The Dead Mule School of Southern Literature

Joe Seale “Bona Fide”

Fiction

“I can’t tell your mama shit no more. She done got clever.” Hammer cursed and spat a fat wad on the dry dirt. He rubbed it in with his steel-toe. “How you think she got so clever?”

I grunted at him.

“You don’t know?”

I squinted at his mud-spit and chewed on my cheek. “I reckon I might’ve told her you ain’t never told her a true thing in all her life. I reckon I might’ve said something like that.” I watched his boots to know when or if I needed to duck. I shrugged my 17-year-old shoulders. I felt strong.

He laughed. “You told your mama I been fucking around on her?” He wiggled a foot at me. “You done snitched on your old man?”

My daddy made me start calling him Hammer when I turned 13 because he said I was starting to stand up too straight. Said I needed to round my shoulders to carry the weight of his name. Said he’d be the Hammer and my back’d be the nail. Hell of a way to enter my teens.

I looked down at him, him almost six inches shorter than me, him with shoulders as big around as a barn. I nodded and spat by his foot.

Hammer put his hands on his hips and whistled. “You done let some little girl make you feel like a man, ain’t you? Now you standing up to ya old man like you got a pair. Like I ain’t the one that gave you that pair. Don’t be unwise, son.”

Don’t be unwise, son. That’d been his mantra to me since grade school. Any time I did anything acting like I might be getting some kind of independence, like my first black eye or my first girlfriend, he’d sit me down. Put a big wad of chew in, making his bottom lip swell like a cancer had taken root. He’d spit. Put a hand on my knee and say real slow, “Don’t you be getting proud on me, boy. Don’t be unwise, son.”

I shook my head at him. “Ain’t being unwise, Hammer.”

He squinted at me. I watched the vein in his neck protruding, the muscles in his jaw twitching. His fingers curling and uncurling, fisting and unfisting. His mustache wiggled. My daddy was mad.

“You done told on your daddy then,” he said.

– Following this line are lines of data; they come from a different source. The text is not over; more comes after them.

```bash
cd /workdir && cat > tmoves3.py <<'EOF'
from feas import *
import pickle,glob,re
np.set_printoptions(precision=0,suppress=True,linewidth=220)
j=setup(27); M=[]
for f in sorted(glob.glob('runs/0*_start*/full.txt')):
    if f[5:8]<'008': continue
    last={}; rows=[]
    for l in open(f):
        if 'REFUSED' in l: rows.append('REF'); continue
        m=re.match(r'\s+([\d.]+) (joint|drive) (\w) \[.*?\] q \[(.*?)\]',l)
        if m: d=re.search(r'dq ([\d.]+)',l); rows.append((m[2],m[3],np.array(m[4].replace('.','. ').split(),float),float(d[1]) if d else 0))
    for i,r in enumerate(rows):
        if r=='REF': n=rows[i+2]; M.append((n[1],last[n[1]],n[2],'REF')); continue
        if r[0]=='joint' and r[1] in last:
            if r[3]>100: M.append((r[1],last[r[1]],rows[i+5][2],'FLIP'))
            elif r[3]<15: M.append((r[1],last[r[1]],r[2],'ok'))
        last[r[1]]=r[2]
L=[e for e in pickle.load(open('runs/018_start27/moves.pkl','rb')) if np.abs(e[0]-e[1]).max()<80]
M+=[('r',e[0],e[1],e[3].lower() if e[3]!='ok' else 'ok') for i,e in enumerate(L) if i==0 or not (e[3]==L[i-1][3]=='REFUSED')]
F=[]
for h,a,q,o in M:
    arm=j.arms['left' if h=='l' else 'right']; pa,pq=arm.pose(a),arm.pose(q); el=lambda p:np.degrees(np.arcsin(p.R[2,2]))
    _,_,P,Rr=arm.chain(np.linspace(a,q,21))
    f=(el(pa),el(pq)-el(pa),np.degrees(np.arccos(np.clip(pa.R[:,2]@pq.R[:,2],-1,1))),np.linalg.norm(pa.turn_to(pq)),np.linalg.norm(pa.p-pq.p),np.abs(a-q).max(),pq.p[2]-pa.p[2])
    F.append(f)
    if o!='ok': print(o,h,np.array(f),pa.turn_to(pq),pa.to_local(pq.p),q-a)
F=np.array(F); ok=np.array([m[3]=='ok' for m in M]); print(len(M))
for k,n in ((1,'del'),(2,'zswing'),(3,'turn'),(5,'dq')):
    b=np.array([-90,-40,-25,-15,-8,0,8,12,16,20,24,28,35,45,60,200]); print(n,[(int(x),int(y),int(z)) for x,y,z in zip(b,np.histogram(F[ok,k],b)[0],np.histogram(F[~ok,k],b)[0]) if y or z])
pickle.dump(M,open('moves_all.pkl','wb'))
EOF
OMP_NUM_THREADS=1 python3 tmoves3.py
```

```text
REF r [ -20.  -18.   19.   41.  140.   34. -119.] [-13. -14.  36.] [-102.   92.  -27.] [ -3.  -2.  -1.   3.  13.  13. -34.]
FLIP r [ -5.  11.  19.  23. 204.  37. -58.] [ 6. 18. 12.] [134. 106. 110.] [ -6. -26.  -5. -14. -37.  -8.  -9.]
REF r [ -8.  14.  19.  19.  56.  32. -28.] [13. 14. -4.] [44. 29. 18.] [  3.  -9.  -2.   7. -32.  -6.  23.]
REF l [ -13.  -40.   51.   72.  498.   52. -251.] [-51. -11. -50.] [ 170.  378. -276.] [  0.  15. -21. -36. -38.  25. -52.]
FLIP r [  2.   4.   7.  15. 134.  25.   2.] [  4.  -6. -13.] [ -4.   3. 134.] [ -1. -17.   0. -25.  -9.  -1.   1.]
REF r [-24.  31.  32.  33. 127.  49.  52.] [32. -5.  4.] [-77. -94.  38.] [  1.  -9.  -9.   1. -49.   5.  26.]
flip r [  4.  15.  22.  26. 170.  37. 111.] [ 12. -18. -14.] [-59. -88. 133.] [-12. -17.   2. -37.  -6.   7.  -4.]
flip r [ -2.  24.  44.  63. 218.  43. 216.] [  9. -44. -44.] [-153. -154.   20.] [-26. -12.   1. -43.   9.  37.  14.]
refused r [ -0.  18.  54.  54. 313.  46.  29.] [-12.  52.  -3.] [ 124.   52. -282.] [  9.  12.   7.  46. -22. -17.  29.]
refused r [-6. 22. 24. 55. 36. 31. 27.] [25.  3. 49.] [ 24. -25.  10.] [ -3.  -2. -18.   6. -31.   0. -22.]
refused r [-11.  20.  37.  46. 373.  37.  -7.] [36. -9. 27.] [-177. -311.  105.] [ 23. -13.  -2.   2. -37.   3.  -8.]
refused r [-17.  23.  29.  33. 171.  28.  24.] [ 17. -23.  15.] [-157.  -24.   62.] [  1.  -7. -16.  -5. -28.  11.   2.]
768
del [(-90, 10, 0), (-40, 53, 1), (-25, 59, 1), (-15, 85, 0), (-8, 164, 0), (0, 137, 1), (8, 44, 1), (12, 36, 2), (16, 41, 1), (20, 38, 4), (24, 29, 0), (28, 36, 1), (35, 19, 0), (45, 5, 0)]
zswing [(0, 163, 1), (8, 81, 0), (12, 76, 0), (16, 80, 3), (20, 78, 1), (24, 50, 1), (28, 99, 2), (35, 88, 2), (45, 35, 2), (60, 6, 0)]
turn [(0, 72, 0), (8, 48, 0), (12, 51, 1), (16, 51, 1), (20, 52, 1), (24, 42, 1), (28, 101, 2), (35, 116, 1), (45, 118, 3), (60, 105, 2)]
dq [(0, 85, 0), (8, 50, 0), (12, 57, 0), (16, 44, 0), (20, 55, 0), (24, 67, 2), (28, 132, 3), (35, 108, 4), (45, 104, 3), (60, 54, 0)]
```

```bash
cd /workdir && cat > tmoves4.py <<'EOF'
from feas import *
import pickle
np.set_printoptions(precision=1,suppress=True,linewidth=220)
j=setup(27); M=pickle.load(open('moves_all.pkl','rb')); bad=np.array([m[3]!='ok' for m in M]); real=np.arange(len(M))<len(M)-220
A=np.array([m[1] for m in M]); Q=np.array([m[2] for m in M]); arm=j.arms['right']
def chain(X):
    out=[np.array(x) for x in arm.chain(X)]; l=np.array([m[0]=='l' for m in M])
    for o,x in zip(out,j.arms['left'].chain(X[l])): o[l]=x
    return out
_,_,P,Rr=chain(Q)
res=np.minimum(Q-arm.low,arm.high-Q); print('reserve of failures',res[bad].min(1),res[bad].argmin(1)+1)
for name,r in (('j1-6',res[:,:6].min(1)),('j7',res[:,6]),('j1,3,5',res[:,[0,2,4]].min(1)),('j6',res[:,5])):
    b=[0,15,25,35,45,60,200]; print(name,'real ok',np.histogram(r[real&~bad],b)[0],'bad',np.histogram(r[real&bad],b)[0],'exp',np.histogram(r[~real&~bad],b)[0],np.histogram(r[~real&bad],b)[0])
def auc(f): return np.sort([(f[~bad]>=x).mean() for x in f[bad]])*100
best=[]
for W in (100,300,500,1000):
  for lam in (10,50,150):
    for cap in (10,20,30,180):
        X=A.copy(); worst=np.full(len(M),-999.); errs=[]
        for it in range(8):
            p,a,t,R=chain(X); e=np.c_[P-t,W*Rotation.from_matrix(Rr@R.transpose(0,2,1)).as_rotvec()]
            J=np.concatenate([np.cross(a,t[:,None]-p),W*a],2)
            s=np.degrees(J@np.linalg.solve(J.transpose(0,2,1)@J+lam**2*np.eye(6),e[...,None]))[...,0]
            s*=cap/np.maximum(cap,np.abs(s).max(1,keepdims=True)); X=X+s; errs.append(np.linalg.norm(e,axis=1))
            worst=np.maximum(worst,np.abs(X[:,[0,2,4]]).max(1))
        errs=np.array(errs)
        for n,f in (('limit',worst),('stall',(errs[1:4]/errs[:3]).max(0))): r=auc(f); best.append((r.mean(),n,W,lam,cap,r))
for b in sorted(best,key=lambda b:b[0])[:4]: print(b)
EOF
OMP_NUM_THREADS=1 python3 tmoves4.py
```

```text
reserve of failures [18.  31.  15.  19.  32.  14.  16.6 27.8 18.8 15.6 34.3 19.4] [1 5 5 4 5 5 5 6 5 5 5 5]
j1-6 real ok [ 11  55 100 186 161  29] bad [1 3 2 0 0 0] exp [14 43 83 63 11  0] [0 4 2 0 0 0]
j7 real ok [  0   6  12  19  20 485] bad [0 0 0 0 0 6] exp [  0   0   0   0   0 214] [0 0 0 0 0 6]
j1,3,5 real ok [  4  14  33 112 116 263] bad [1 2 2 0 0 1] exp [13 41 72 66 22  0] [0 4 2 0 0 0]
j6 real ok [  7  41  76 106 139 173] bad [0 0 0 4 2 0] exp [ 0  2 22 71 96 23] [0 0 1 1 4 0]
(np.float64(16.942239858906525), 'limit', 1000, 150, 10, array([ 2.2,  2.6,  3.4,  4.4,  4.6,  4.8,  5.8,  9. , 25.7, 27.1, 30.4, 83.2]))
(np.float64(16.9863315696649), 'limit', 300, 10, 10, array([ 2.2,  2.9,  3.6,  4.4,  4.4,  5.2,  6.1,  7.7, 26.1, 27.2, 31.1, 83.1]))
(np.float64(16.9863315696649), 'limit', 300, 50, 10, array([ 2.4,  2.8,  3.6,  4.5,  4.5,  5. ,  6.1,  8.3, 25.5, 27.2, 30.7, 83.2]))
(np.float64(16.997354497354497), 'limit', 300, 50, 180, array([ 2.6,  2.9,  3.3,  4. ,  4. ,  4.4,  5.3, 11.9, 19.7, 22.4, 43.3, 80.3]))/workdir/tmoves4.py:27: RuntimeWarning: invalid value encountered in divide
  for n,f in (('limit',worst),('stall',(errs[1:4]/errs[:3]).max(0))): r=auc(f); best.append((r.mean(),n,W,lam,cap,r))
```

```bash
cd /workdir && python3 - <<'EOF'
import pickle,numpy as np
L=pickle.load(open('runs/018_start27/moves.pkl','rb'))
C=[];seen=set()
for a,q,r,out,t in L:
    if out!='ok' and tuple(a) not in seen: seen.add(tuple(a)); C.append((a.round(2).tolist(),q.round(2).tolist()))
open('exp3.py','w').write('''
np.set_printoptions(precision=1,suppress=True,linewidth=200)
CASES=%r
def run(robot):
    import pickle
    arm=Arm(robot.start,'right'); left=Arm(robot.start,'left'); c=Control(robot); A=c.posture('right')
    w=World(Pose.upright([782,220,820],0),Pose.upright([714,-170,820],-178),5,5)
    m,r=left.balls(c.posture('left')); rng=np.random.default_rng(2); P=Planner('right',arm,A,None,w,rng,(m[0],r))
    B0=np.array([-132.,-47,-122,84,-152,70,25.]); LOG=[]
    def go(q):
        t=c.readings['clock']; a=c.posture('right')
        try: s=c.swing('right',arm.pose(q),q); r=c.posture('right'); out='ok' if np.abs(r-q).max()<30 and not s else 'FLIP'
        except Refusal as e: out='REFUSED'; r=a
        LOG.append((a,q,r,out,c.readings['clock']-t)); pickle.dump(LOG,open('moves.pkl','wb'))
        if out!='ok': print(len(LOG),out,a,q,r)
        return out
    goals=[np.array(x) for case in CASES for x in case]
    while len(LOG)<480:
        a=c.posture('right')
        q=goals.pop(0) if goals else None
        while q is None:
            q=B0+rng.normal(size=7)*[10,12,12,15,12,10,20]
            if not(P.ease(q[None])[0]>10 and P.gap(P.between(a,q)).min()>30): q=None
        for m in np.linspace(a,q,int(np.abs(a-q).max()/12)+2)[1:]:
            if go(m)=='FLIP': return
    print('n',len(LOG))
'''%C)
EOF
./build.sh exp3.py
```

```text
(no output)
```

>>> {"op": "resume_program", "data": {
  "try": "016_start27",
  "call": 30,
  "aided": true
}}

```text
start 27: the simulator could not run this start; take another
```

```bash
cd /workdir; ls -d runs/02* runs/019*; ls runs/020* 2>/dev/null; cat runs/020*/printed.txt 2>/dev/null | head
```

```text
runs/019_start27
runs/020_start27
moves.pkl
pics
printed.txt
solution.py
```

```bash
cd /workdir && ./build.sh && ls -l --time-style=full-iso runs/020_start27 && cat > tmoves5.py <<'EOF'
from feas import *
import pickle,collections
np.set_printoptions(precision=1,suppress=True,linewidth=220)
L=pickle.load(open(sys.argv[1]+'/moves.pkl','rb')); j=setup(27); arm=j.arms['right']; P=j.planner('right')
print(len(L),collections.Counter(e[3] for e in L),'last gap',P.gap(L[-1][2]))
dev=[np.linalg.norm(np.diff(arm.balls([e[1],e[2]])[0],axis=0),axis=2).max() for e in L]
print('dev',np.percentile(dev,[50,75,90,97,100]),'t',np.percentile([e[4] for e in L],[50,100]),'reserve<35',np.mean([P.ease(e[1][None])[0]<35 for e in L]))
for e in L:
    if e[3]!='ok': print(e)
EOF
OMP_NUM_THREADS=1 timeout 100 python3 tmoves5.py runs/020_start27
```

“Ain’t like it mattered. Mama ain’t left has she?” I stood up straighter, looking down my nose at him. A boy can stand straight sometimes

“You just remember that, boy. You didn’t do nothin but hurt your mama. That’s what getting wise does for ya, son.” He squinted at me and shook his head before turning and walking away.

I stared at his back and wondered if Hammer might not be the wisest man I’d ever met. I swallowed and decided I hope he ain’t. I hope he ain’t even close.